South Korean officials, according to Tillerson, concocted a story that made Tillerson look bad, and the world believed it and repeated it for a whole day. This is because there was almost no American press traveling with the secretary of state; just one reporter who was focused on doing a long-form story rather than supplying a constant stream of breaking news.
Here’s what happened.
The standard practice for a high-level official visiting a foreign country on official business is to bring along the American press. The president has traditionally brought White House reporters, the commerce secretary has brought that department’s press corps, and the secretary of state normally brings the State Department press.
Reporters don’t sit in on sensitive diplomatic meetings, but they follow the secretary around, have frequent chances to ask questions of officials, and report all the details.
Tillerson inexplicably discarded this tradition on his first diplomatic trip, to Asia last week. The White House’s original explanation, that Tillerson was taking a small plane for “cost savings,” ignored the fact that the press pays their way on these trips to avoid imposing costs on taxpayers.
Tillerson did bring one reporter, Erin McPike of the Independent Journal Review. McPike mostly eschewed spot reports, instead working on a longer profile of the secretary.
The result was that no American reporters reported on the secretary’s Asian itinerary.
On Friday, a news story in the Korea Herald pushed the notion that Tillerson had given Korea scant attention, focusing instead on Japan. After lengthy meetings with Japanese dignitaries, the Herald reported Tillerson’s meetings with Korea’s prime minister and foreign minister “were each confined to about an hour, without a lunch or dinner gathering.
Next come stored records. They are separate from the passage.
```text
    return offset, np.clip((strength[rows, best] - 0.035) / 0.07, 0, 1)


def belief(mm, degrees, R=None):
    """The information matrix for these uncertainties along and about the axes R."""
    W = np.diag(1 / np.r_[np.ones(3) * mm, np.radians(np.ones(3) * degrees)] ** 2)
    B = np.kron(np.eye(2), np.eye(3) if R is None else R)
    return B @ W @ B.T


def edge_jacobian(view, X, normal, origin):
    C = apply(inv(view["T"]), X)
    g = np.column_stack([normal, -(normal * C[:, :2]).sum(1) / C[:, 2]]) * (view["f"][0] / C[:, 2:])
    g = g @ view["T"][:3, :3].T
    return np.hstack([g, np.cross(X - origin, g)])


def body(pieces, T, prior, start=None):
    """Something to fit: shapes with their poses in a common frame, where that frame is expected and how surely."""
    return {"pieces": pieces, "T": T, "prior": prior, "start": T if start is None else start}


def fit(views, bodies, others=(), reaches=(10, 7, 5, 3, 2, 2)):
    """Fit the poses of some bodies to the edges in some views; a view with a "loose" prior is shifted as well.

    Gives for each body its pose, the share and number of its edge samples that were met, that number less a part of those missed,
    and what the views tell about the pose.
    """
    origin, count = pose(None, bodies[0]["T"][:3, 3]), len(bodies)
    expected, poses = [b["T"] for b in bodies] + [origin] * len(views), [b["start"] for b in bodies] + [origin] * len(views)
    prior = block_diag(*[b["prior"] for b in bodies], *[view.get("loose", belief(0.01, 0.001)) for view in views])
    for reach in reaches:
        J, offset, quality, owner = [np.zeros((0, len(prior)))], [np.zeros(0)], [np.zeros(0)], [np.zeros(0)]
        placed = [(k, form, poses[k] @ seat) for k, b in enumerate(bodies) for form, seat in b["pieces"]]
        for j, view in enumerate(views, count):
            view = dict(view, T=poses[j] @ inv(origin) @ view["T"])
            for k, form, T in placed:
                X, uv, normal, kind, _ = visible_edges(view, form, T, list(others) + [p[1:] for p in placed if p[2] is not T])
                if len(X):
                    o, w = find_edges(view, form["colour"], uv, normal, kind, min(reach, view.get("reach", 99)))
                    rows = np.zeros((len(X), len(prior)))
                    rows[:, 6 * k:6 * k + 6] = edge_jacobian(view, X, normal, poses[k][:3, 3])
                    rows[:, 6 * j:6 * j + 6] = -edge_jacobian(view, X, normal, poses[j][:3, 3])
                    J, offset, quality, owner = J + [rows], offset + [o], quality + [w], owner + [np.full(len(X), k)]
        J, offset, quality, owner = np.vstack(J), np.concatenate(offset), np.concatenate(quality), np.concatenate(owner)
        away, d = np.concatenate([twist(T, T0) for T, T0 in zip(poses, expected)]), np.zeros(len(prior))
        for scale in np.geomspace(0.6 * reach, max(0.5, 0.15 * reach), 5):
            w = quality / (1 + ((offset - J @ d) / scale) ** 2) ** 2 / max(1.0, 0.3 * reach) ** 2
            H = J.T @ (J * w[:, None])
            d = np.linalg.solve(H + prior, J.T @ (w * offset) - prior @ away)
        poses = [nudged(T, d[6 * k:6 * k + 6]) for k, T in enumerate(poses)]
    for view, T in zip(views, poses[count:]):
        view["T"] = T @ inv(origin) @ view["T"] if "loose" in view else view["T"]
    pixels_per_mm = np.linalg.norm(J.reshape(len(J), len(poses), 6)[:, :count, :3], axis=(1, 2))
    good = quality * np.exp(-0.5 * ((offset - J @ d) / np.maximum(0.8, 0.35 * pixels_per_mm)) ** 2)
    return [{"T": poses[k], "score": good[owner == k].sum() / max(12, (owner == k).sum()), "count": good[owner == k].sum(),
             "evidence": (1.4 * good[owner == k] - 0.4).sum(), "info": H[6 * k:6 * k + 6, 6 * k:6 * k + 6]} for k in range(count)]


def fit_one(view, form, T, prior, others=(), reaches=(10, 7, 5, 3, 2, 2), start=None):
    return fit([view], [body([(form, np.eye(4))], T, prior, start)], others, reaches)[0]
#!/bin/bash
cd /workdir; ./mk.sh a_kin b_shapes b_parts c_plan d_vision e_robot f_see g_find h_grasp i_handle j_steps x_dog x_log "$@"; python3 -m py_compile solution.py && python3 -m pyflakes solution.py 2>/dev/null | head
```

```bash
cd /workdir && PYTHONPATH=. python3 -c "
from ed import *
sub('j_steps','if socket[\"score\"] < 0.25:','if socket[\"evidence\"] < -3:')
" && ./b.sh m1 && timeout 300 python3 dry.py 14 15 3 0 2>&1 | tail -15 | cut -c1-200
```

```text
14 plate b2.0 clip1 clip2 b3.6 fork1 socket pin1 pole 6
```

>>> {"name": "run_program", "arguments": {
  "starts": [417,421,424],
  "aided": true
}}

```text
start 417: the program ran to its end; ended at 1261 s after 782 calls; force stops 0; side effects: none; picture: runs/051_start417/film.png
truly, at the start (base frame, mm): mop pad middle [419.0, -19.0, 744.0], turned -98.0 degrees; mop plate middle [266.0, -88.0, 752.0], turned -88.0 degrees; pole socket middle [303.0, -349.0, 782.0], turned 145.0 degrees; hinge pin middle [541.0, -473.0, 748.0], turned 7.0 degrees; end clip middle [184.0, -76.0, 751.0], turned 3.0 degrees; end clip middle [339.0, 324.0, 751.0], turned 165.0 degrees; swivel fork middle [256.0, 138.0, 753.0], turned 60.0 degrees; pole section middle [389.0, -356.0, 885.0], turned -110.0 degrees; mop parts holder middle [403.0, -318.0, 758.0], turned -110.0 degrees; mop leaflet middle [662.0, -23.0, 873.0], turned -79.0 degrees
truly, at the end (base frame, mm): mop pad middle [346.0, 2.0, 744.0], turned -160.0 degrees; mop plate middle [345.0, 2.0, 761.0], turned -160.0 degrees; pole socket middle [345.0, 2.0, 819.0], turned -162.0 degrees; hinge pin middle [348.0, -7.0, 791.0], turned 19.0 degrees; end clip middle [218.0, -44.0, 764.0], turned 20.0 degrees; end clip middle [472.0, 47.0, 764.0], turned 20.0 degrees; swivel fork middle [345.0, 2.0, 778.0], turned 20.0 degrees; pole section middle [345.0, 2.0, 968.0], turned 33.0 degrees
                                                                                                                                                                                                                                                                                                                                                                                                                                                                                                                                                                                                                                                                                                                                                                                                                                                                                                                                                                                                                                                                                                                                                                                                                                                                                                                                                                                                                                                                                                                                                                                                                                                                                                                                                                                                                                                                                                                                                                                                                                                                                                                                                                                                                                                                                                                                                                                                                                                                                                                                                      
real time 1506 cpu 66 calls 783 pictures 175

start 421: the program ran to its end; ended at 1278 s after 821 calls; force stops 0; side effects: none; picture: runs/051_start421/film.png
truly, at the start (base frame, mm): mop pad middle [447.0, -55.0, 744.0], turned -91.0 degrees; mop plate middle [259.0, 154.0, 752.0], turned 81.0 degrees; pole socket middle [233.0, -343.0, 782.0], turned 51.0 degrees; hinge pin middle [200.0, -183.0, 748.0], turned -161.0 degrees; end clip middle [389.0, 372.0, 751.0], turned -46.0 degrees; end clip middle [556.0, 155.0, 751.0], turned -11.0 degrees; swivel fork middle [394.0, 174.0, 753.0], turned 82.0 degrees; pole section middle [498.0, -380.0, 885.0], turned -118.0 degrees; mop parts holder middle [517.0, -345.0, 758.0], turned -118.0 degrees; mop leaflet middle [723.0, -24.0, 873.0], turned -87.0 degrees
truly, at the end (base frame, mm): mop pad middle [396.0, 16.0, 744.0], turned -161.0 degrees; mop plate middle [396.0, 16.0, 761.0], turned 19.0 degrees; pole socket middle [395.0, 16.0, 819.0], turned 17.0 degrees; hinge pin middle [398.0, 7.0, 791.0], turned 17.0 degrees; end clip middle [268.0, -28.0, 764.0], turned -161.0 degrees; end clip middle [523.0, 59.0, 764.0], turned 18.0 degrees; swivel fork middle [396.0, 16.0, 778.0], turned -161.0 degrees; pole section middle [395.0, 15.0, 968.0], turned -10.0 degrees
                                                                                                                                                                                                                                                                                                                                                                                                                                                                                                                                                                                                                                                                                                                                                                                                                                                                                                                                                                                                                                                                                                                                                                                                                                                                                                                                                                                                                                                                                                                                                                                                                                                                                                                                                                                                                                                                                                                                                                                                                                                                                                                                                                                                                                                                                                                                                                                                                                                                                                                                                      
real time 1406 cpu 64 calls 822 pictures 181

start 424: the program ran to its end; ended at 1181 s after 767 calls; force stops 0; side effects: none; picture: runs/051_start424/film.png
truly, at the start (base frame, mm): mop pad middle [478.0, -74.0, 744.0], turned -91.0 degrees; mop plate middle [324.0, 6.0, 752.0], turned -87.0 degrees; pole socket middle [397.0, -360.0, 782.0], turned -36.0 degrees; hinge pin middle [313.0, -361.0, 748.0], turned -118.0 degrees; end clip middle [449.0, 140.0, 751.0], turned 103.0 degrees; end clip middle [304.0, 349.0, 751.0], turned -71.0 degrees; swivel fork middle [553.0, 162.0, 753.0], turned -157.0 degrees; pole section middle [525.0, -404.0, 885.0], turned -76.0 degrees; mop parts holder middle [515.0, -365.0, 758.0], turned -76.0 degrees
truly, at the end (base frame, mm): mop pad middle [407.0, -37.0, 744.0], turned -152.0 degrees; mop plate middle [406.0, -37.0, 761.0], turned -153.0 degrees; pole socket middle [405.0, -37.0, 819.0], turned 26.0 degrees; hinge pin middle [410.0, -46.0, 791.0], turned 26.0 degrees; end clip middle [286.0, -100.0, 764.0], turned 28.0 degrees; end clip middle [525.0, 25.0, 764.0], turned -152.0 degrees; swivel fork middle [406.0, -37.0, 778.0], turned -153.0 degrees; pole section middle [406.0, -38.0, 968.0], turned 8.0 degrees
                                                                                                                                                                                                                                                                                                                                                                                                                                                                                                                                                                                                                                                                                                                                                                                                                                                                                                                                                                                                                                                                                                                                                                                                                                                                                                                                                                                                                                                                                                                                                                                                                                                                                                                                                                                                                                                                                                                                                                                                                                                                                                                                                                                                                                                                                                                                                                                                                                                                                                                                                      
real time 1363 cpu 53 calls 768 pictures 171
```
Seoul officials said the US side opted not to have a meal together, citing the secretary’s ‘fatigue.'”
This story, published early Friday morning, was repeated in American press accounts and ran across the Twittersphere all day.
Frank Rich of New York Magazine tweeted, “By suffering ‘fatigue’ in South Korea, the powerless and humiliated Tillerson may have found his exit strategy.” Hillary Clinton snarkily retweeted a comment mocking Tillerson on this score.
There was no factual rebuttal until the next day, when McPike tweeted out her interview with Tillerson. The secretary said the Korean side had made up the “fatigue” story to cover for their faux pas of not inviting him to dinner. This rebuttal, on Saturday morning, came 21 hours after the first damaging story, and after pundits and critics had been feasting on the novice secretary of state.
Had Tillerson brought a standard press contingent with him, Korean officials never could have gotten away with a false story that opened the secretary up to attack and mockery.
There are plenty of other reasons for Tillerson to abide by tradition and err on the side of transparency. Most notably, now that FBI Director James Comey has confirmed an investigation into Russian meddling — the investigation includes questions about Trump campaign coordination with Russians — the administration needs to play it extra clean on foreign relations.
Suspicions about ties between Russia and Trump have arisen variously from mistakes by Trump adherents, such national security adviser Mike Flynn misleading Vice President Mike Pence, and from poor reporting by the political news media. If Trump is ever to emerge from under this Russian “gray cloud,” as Intelligence Committee Chairman Devin Nunes, R-Calif., put it on Monday, it will be only through transparency.
Finally, Tillerson, the State Department and the entire Trump administration should welcome more press coverage and more transparency because it is proper. The president and his officials aren’t running a business, they’re carrying out the work that the public has directed them to do. To the degree possible, the people should know what their government is doing.